Il combat system puramente action ci ha fin da subito convinti. Basato sull’utilizzo della stamina, potremo effettuare due tipi di attacchi per ogni arma in nostro possesso. Che sia l’arma primaria, quella secondaria o quella pesante, l’attacco cambierà in base alla pressione del tasto associato. Chiaramente la stamina calerà sia con attacchi leggeri, che maggiormente con quelli pesanti, ma anche con le schivate. Per evitare i colpi dei nemici, oltre ad effettuare una schivata potremo eseguire delle parate che, se fatte con giusto tempismo, stordiranno determinati nemici.
Oltre alle armi in nostro possesso vi abbiamo parlato di una torcia. La meccanica dell’oscurità presente in Curse of the Dead Gods è semplice ma intelligente. In un luogo non illuminato i colpi nemici ci sottrarranno più PV e per evitare ciò dovremo ricercare delle torce spente disseminate nel campo di battaglia e accenderle attraverso la nostra fiaccola, in modo da illuminare porzioni di mappa. Spesso e volentieri gli attacchi dei mostri distruggeranno queste torce, rendendo più dinamici i combattimenti. Oltre a queste ultime, potremo dar fuoco direttamente ai nemici: una scelta maggiormente sadica ma senz’altro più divertente.

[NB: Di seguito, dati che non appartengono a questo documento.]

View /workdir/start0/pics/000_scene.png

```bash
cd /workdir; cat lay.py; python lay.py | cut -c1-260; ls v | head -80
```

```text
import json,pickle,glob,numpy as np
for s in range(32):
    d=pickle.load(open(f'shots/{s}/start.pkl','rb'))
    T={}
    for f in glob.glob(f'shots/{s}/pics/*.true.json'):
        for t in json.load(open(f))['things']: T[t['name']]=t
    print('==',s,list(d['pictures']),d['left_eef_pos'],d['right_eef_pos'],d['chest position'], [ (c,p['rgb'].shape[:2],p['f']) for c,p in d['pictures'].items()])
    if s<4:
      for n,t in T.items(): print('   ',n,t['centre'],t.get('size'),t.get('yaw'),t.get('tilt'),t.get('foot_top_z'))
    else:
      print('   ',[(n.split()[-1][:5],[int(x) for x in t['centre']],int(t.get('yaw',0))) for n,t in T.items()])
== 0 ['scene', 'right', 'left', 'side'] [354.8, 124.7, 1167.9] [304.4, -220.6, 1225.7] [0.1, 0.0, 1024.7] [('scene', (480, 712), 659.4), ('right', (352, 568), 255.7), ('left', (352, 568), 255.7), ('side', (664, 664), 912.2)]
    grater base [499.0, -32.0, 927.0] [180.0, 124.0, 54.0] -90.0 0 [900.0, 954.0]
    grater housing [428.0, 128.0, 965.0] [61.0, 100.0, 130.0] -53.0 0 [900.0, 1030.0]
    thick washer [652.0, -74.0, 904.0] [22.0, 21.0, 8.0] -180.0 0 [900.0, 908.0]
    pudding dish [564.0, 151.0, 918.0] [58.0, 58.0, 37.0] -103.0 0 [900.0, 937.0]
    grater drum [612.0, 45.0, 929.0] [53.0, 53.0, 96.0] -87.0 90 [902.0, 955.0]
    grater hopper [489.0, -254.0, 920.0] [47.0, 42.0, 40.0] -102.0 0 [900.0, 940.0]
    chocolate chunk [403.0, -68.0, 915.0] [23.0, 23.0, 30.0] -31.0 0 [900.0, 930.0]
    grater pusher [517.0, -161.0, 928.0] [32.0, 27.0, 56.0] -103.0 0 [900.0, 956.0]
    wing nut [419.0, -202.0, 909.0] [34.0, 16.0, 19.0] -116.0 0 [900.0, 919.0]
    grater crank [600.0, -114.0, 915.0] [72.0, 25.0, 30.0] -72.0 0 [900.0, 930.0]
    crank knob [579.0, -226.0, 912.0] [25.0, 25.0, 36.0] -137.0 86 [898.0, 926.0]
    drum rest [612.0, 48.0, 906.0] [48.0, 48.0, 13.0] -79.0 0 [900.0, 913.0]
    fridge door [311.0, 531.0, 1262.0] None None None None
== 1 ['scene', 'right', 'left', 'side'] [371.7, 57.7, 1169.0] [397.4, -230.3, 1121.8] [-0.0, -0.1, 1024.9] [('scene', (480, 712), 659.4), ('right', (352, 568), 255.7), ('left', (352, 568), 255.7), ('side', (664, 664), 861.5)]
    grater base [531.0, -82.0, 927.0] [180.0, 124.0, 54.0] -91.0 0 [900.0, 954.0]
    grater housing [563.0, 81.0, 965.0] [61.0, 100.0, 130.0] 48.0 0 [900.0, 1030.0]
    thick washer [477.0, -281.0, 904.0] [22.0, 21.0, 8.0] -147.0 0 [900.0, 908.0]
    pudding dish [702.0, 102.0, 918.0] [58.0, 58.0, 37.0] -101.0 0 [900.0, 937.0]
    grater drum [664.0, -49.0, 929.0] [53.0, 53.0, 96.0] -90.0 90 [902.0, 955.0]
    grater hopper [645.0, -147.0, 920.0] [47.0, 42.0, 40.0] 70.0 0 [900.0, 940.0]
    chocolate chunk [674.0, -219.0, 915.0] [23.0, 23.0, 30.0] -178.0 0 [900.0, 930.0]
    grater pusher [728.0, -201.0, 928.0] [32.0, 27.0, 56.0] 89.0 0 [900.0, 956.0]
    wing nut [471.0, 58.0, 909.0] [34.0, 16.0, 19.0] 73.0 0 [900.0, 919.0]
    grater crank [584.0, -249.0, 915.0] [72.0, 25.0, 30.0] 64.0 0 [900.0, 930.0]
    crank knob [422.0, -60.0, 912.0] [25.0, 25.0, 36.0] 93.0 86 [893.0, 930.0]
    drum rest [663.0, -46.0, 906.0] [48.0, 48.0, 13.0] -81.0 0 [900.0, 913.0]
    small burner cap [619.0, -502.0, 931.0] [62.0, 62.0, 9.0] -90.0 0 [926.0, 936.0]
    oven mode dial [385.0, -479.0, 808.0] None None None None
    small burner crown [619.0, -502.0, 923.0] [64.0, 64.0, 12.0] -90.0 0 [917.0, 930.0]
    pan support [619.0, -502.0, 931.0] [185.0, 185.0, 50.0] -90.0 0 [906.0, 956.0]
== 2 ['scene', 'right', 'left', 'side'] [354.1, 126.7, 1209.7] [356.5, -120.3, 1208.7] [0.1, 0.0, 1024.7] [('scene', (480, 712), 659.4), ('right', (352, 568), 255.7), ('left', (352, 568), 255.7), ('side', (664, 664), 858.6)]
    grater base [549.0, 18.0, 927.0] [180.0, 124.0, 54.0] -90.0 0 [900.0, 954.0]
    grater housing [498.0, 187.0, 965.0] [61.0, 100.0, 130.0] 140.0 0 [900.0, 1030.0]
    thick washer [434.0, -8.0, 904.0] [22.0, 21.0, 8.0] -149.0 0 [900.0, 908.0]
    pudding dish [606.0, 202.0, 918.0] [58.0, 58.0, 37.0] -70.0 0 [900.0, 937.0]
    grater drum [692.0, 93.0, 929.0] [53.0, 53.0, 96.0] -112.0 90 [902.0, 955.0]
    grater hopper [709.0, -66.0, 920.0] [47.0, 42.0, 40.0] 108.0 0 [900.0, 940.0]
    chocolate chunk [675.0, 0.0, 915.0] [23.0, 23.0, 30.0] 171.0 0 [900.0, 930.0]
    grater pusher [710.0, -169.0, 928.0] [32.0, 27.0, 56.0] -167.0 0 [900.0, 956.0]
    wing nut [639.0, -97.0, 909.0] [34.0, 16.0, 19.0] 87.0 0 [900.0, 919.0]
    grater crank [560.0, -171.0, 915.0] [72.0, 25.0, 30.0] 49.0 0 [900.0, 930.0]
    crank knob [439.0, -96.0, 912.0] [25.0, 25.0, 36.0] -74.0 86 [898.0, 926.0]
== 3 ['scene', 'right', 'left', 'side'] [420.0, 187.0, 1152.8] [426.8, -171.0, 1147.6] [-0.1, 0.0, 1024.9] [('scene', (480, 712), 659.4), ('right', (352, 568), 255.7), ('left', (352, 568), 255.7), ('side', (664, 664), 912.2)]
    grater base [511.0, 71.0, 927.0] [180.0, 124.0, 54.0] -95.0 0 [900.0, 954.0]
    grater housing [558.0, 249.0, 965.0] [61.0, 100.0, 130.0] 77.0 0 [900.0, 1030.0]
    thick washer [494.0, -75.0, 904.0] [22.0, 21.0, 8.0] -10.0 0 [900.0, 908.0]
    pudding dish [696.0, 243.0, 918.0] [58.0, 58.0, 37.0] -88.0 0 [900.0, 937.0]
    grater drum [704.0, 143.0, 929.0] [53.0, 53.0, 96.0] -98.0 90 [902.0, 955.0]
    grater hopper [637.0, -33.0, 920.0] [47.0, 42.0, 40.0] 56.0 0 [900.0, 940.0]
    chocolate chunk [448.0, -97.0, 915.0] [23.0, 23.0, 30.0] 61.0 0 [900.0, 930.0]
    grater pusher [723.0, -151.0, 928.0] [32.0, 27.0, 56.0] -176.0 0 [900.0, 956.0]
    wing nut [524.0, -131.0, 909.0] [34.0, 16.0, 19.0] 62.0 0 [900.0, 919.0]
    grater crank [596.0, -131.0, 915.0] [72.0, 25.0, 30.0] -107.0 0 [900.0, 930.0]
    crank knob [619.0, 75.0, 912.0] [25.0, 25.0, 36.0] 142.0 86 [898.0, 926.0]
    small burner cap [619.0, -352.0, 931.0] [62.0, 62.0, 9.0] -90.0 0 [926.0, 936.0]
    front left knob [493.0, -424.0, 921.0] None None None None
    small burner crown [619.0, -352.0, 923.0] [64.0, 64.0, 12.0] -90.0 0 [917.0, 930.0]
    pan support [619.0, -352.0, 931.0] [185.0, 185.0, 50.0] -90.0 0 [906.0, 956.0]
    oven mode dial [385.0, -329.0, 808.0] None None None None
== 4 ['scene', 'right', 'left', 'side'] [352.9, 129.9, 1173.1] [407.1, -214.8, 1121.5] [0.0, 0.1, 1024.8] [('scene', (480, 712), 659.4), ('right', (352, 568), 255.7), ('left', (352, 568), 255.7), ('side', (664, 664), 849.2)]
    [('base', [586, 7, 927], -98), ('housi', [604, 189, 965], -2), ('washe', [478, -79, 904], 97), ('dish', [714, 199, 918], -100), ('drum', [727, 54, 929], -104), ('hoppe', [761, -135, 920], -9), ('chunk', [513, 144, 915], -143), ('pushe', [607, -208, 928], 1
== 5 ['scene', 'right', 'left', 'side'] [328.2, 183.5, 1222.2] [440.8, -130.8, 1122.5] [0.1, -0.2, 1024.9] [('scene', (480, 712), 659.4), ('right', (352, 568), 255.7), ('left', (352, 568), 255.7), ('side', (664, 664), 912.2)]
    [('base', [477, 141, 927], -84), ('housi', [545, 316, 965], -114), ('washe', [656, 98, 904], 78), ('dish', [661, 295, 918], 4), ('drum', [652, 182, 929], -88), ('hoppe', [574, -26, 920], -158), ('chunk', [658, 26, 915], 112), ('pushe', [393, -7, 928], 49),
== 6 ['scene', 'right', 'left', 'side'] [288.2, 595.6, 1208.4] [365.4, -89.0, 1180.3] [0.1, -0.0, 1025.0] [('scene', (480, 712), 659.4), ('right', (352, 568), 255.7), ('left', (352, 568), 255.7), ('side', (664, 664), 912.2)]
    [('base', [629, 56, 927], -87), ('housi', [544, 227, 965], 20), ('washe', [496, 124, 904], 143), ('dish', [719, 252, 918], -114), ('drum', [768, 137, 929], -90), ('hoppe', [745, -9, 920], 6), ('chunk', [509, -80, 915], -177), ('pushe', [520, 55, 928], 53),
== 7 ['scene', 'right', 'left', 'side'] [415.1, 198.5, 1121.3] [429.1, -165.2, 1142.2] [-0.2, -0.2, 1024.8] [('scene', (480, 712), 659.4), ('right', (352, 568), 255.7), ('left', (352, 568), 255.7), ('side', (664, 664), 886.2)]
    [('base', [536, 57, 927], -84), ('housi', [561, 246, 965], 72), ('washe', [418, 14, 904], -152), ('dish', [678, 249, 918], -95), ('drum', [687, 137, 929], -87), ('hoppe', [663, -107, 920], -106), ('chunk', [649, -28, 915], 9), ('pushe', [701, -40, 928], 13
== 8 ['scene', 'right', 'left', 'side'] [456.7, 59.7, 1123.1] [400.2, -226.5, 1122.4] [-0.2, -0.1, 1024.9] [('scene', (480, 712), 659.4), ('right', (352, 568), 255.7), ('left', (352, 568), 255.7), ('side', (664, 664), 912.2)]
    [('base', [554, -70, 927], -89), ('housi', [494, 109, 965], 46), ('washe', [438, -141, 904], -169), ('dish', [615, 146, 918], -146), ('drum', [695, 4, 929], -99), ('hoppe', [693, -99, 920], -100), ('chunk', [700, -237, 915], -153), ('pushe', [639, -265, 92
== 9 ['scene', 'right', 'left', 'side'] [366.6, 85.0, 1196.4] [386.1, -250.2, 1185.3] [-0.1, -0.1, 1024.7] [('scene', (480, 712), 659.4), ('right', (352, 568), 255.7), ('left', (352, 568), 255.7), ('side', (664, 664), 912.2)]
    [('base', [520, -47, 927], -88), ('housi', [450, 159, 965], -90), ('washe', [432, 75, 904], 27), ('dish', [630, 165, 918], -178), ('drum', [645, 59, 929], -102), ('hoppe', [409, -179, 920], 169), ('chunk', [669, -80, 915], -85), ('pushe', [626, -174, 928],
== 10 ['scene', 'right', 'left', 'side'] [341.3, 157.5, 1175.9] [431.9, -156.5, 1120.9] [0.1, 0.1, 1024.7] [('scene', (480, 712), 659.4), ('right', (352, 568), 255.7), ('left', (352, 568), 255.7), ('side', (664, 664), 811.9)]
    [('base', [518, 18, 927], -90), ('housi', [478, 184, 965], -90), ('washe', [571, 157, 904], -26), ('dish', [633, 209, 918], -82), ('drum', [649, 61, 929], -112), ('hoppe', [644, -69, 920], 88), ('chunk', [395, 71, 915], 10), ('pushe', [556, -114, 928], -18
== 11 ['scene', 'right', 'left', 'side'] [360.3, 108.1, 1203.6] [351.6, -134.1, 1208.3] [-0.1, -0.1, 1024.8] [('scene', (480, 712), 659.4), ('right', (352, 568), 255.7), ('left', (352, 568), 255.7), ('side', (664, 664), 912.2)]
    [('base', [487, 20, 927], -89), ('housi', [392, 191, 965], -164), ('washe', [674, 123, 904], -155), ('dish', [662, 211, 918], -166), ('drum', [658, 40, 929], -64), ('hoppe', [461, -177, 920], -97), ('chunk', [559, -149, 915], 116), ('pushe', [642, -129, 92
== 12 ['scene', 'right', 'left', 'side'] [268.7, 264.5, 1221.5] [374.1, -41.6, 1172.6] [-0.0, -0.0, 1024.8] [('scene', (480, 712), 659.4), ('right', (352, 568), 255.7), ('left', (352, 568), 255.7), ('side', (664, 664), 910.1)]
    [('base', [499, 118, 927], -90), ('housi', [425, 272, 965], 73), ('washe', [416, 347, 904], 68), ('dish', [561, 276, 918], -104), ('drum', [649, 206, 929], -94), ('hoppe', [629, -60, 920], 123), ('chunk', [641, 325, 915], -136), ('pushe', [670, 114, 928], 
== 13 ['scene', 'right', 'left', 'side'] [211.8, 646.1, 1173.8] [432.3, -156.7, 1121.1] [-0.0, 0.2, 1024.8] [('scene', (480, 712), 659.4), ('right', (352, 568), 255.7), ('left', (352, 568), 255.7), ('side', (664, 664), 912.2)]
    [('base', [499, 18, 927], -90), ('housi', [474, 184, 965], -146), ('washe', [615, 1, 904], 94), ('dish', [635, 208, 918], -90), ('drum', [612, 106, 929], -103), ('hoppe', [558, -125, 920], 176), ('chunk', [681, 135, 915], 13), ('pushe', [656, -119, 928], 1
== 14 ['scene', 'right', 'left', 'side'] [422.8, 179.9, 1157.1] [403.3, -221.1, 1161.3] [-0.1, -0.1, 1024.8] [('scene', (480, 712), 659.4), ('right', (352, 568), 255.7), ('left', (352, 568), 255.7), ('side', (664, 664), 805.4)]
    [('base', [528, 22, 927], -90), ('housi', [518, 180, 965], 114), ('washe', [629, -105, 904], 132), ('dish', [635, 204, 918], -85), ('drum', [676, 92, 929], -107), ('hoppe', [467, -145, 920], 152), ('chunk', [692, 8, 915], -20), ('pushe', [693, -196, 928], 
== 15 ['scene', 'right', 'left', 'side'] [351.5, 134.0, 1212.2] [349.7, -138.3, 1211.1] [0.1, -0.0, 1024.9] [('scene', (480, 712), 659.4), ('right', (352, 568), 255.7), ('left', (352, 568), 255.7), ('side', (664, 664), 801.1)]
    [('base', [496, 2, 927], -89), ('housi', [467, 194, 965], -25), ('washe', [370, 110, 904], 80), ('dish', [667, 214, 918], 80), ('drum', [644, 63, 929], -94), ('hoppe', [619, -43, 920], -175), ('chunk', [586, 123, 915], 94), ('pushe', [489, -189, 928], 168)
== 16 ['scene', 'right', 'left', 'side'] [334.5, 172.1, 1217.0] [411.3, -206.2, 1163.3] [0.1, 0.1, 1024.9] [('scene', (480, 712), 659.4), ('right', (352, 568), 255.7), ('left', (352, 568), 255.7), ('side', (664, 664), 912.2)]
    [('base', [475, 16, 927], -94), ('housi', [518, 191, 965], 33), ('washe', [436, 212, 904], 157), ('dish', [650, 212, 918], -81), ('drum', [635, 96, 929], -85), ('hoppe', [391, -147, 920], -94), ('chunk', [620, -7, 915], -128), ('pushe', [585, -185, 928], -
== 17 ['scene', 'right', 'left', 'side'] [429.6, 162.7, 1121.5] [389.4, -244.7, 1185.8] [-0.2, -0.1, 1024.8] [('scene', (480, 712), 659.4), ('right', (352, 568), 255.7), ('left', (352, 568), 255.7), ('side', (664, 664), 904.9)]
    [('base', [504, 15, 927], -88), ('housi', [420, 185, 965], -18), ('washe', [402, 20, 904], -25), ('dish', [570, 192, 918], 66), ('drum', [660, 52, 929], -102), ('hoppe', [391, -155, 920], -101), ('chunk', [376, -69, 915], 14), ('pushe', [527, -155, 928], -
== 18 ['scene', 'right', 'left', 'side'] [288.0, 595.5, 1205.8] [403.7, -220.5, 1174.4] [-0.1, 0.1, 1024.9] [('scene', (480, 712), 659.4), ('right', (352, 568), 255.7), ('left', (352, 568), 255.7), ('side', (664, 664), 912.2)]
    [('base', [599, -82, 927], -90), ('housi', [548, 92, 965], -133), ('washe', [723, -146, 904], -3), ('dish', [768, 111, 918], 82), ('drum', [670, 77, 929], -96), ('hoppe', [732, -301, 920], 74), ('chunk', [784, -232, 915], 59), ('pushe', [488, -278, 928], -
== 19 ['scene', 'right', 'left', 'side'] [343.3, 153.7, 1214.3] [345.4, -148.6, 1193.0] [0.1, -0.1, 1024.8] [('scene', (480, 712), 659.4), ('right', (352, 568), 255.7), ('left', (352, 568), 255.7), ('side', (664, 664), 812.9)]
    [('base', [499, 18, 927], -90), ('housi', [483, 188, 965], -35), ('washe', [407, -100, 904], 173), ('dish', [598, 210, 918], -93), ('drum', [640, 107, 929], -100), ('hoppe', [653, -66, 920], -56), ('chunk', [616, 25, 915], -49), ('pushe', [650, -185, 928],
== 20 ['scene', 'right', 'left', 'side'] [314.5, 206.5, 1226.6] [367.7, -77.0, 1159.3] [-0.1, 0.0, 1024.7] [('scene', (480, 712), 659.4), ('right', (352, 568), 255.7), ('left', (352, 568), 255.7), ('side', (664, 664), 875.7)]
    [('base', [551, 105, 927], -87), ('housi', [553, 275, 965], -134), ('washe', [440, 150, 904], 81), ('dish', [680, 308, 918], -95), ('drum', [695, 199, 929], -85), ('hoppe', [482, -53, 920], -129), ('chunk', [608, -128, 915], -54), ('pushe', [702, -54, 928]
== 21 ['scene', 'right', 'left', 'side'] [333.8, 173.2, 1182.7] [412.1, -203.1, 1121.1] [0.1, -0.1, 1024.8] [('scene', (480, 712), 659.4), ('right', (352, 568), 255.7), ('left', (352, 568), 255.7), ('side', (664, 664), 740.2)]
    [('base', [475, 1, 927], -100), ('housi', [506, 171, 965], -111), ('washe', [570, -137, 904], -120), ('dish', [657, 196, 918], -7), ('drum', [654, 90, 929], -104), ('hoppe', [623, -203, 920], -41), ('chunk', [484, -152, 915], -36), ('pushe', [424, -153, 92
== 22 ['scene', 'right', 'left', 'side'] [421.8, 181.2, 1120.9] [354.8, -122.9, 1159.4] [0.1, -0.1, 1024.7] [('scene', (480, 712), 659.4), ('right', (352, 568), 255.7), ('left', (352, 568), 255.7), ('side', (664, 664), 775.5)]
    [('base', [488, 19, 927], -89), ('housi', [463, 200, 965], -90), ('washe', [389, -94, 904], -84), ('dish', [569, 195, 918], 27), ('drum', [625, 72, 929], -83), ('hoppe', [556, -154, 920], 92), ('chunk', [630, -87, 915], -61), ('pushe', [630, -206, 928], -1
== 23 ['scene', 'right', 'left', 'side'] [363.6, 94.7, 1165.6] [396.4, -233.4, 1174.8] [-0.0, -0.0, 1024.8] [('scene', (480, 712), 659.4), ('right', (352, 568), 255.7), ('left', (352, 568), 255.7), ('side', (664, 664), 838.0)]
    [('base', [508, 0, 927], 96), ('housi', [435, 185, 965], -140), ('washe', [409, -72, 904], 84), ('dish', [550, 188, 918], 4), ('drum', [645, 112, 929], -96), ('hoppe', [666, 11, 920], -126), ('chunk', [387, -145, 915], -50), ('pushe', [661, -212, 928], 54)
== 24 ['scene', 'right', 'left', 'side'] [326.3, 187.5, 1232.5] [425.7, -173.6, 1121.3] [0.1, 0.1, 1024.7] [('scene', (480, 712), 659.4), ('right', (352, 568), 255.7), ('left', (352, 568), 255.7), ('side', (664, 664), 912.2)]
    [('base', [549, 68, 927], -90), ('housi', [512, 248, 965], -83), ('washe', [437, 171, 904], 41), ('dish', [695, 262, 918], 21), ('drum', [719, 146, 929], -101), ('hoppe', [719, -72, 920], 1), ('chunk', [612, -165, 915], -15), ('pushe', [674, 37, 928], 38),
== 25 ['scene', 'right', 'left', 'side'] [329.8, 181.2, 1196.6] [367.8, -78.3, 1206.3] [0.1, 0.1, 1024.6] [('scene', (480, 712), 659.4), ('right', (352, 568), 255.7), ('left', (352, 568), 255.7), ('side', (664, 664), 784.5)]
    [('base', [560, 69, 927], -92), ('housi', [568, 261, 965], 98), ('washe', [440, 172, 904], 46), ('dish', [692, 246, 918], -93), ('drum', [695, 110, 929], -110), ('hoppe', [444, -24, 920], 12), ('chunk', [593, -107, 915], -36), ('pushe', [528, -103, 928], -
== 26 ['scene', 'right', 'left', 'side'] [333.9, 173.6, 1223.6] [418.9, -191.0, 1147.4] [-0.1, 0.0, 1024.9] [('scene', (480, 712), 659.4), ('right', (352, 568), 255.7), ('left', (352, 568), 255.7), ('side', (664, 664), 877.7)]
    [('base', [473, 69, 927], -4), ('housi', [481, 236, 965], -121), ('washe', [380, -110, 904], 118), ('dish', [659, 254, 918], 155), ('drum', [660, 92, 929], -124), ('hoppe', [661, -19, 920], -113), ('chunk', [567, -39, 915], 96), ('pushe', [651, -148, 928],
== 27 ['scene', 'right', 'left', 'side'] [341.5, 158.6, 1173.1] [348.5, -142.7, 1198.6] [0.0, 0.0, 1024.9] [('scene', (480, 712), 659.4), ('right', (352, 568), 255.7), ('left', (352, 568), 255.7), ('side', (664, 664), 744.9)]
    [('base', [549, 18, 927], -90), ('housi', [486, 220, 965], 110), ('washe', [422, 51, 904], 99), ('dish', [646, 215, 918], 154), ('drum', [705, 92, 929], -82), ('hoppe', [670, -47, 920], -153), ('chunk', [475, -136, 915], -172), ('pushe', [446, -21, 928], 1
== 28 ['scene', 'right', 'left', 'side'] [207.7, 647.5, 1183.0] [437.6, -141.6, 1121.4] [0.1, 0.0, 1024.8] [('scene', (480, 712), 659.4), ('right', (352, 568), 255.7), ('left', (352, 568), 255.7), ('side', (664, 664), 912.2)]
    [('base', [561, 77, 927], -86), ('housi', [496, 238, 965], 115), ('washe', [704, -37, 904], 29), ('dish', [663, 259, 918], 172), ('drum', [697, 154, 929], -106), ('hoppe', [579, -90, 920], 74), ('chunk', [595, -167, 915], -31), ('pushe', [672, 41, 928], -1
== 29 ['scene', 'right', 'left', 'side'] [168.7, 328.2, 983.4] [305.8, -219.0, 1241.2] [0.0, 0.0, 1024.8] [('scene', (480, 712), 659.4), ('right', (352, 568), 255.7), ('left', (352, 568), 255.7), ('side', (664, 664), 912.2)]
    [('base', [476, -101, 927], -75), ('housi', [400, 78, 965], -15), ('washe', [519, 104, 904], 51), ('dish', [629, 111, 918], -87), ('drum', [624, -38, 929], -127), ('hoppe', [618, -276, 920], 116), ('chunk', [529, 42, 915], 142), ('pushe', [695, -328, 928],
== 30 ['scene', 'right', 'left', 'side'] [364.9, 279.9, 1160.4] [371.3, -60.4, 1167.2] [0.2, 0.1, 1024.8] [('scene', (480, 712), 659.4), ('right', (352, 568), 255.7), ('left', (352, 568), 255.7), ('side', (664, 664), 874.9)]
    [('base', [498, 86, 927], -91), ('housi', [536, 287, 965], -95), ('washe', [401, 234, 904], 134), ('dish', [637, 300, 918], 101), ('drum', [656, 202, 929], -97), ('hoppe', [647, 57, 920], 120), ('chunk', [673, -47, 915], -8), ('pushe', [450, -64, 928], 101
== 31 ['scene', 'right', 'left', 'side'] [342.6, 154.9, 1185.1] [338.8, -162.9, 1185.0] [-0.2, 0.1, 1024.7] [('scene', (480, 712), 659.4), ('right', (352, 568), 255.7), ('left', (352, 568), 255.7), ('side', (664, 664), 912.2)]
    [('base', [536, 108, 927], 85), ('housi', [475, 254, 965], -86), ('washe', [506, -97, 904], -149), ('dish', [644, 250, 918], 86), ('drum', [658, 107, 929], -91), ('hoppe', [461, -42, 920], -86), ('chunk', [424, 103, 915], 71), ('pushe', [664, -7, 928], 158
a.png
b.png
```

Recensione Curse of the Dead Gods: “Maledizione!”
Una volta concluso il primo livello di preparazione (o essere stati sconfitti) vedremo per la prima volta gli “Inferi“. In questo luogo potremo essenzialmente spendere tutti i Teschi di Cristallo e gli Anelli di Giada per sbloccare potenziamenti. I due items vengono droppati dai boss una volta sconfitti o raramente dai nemici base. I potenziamenti che potremo sbloccare negli Inferi si dividono in: benedizioni, armi abbandonate, altari delle armi e doni divini.
Le benedizioni sono dei veri e propri perk passivi e potremo equipaggiarne un massimo di 3, sbloccabili man mano con i Teschi di Cristallo e con le Medaglie: premi ottenibili concludendo un livello. Sbloccando le armi abbandonate con gli Anelli di Giada andremo ad aggiungere queste ultime alla lista degli armamenti ottenibili nelle partite successive. Gli altari delle armi proporranno equipaggiamenti differenti prima di entrare nei templi. Migliorandoli o sbloccandone altri avremo quindi una più variegata possibilità di scegliere cosa brandire prima di partire in missione. I doni divini sono infine dei perk attivi che permettono di refreshare gli oggetti offerti dai reliquari.
Dopo aver scelto il nostro armamento, non ci resterà far altro che entrare nel prossimo tempio maledetto. Inizialmente si aprirà un menù che ci permetterà di scegliere tra le sfide di base, che potremo riprovare quante volte vogliamo o particolari eventi con specifiche regole e premi più sostanziosi, che potremo provare a concludere una sola volta. Selezionando la sfida che dovremo affrontare, sceglieremo da quale stanza iniziare. Le stanze offriranno dei premi differenti al loro completamento che possono essere armi, reliquie, migliorie, oro e anche la possibilità di guarigione.
Alla scelta di una stanza decideremo non solo quale premio vorremmo ottenere, ma anche la piega che l’intera partita prenderà. Questo perché il percorso successivo alle stanze che non sceglieremo verrà cancellato. Benché alcuni premi verranno droppati dai nemici, alla fine delle varie stanze vi saranno i reliquari citati in precedenza: veri e propri negozi all’interno dei quali potremo sborsare oro o… sangue! Se noi decidessimo di pagare attraverso l’oro otterremmo l’oggetto da noi bramato e finirà lì. Se, tuttavia, non avessimo denaro a sufficienza potremo effettuare una donazione di sangue che farà salire l’indicatore della “Maledizione“.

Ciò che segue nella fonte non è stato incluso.